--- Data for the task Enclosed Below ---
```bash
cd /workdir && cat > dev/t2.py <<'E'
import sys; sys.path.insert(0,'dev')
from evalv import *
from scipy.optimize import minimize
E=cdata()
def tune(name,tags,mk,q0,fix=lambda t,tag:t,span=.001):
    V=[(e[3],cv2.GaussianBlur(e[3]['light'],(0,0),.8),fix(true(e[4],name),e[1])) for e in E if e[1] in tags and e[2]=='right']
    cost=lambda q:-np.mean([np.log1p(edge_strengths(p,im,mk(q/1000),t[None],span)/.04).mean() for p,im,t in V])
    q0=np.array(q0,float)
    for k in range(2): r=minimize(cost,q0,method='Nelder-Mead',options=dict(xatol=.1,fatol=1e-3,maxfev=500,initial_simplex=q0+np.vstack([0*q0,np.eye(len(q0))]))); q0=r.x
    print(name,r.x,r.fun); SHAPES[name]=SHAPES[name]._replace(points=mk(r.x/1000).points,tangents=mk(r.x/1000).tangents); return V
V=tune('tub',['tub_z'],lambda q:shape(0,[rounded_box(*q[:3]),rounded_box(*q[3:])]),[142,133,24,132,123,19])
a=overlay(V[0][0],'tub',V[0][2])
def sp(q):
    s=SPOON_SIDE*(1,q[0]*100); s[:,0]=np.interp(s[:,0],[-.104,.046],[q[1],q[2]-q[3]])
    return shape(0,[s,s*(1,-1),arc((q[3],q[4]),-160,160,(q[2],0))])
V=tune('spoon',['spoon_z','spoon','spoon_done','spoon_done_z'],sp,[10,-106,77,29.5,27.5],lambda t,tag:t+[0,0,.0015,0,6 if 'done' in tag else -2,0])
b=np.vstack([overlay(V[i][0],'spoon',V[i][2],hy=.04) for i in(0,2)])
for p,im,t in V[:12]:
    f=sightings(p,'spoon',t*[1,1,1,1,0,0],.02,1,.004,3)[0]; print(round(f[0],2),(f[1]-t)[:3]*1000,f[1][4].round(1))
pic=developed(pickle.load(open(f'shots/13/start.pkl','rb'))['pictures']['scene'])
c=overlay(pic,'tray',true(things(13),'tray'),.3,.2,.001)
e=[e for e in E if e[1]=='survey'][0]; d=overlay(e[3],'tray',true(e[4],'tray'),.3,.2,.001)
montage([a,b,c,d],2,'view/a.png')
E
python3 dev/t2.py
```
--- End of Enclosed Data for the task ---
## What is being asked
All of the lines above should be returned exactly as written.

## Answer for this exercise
```bash
cd /workdir && cat > dev/t2.py <<'E'
import sys; sys.path.insert(0,'dev')
from evalv import *
from scipy.optimize import minimize
E=cdata()
def tune(name,tags,mk,q0,fix=lambda t,tag:t,span=.001):
    V=[(e[3],cv2.GaussianBlur(e[3]['light'],(0,0),.8),fix(true(e[4],name),e[1])) for e in E if e[1] in tags and e[2]=='right']
    cost=lambda q:-np.mean([np.log1p(edge_strengths(p,im,mk(q/1000),t[None],span)/.04).mean() for p,im,t in V])
    q0=np.array(q0,float)
    for k in range(2): r=minimize(cost,q0,method='Nelder-Mead',options=dict(xatol=.1,fatol=1e-3,maxfev=500,initial_simplex=q0+np.vstack([0*q0,np.eye(len(q0))]))); q0=r.x
    print(name,r.x,r.fun); SHAPES[name]=SHAPES[name]._replace(points=mk(r.x/1000).points,tangents=mk(r.x/1000).tangents); return V
V=tune('tub',['tub_z'],lambda q:shape(0,[rounded_box(*q[:3]),rounded_box(*q[3:])]),[142,133,24,132,123,19])
a=overlay(V[0][0],'tub',V[0][2])
def sp(q):
    s=SPOON_SIDE*(1,q[0]*100); s[:,0]=np.interp(s[:,0],[-.104,.046],[q[1],q[2]-q[3]])
    return shape(0,[s,s*(1,-1),arc((q[3],q[4]),-160,160,(q[2],0))])
V=tune('spoon',['spoon_z','spoon','spoon_done','spoon_done_z'],sp,[10,-106,77,29.5,27.5],lambda t,tag:t+[0,0,.0015,0,6 if 'done' in tag else -2,0])
b=np.vstack([overlay(V[i][0],'spoon',V[i][2],hy=.04) for i in(0,2)])
for p,im,t in V[:12]:
    f=sightings(p,'spoon',t*[1,1,1,1,0,0],.02,1,.004,3)[0]; print(round(f[0],2),(f[1]-t)[:3]*1000,f[1][4].round(1))
pic=developed(pickle.load(open(f'shots/13/start.pkl','rb'))['pictures']['scene'])
c=overlay(pic,'tray',true(things(13),'tray'),.3,.2,.001)
e=[e for e in E if e[1]=='survey'][0]; d=overlay(e[3],'tray',true(e[4],'tray'),.3,.2,.001)
montage([a,b,c,d],2,'view/a.png')
E
python3 dev/t2.py
```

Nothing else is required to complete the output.